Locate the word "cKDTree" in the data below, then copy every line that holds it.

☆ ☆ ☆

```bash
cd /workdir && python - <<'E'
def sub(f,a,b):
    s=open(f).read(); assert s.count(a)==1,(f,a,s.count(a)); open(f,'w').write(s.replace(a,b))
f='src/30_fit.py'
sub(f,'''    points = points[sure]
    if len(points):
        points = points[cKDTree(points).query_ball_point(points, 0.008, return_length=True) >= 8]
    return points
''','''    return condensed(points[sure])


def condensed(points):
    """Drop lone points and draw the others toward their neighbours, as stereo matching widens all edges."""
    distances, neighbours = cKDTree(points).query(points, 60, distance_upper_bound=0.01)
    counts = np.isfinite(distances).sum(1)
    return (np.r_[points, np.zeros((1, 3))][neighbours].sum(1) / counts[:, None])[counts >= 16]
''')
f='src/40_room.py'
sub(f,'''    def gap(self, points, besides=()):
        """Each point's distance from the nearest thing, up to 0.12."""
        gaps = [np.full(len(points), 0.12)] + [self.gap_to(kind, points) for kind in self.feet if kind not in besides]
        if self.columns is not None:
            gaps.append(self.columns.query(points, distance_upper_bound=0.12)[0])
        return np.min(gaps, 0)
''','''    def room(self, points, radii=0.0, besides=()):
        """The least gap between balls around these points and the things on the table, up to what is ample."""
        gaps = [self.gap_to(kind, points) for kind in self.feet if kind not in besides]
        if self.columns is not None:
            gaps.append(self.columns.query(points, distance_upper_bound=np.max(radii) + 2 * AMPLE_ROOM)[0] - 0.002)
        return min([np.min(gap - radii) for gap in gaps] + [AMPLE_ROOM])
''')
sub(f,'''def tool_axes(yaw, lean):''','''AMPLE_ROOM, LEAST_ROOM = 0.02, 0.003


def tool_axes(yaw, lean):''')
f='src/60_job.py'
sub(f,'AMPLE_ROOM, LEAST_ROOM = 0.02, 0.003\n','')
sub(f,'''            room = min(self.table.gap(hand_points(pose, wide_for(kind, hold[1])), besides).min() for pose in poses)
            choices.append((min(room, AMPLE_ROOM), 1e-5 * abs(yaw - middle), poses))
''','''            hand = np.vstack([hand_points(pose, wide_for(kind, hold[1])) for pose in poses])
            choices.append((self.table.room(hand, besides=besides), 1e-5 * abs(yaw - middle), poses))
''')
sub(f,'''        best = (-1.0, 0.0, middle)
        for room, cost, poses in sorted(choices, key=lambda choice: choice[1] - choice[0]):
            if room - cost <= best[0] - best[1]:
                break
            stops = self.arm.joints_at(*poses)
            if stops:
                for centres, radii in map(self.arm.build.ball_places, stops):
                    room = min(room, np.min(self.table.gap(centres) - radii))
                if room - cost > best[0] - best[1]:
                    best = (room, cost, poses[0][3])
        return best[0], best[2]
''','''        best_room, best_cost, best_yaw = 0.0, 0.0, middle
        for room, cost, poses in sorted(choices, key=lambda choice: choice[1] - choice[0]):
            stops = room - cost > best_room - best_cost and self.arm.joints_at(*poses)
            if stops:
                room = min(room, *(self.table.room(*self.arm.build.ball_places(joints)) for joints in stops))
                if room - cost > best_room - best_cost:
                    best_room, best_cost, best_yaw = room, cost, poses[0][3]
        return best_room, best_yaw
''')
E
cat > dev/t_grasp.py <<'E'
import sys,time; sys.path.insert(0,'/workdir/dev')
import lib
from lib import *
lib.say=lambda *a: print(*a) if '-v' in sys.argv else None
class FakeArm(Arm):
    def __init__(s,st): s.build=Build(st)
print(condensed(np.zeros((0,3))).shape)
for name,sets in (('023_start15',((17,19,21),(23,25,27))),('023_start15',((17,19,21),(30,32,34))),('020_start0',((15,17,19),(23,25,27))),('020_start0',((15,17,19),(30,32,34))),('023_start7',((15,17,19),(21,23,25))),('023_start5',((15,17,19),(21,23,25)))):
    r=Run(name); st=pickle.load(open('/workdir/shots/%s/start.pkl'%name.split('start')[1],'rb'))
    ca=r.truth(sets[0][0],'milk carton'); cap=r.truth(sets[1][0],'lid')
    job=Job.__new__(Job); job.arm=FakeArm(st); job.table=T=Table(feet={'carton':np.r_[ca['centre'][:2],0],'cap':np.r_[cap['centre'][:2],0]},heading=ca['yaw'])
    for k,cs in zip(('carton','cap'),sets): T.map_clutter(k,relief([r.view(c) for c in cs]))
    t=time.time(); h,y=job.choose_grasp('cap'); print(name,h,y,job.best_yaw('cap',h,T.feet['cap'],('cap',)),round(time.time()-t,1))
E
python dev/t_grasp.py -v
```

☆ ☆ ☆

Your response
        points = points[cKDTree(points).query_ball_point(points, 0.008, return_length=True) >= 8]
    distances, neighbours = cKDTree(points).query(points, 60, distance_upper_bound=0.01)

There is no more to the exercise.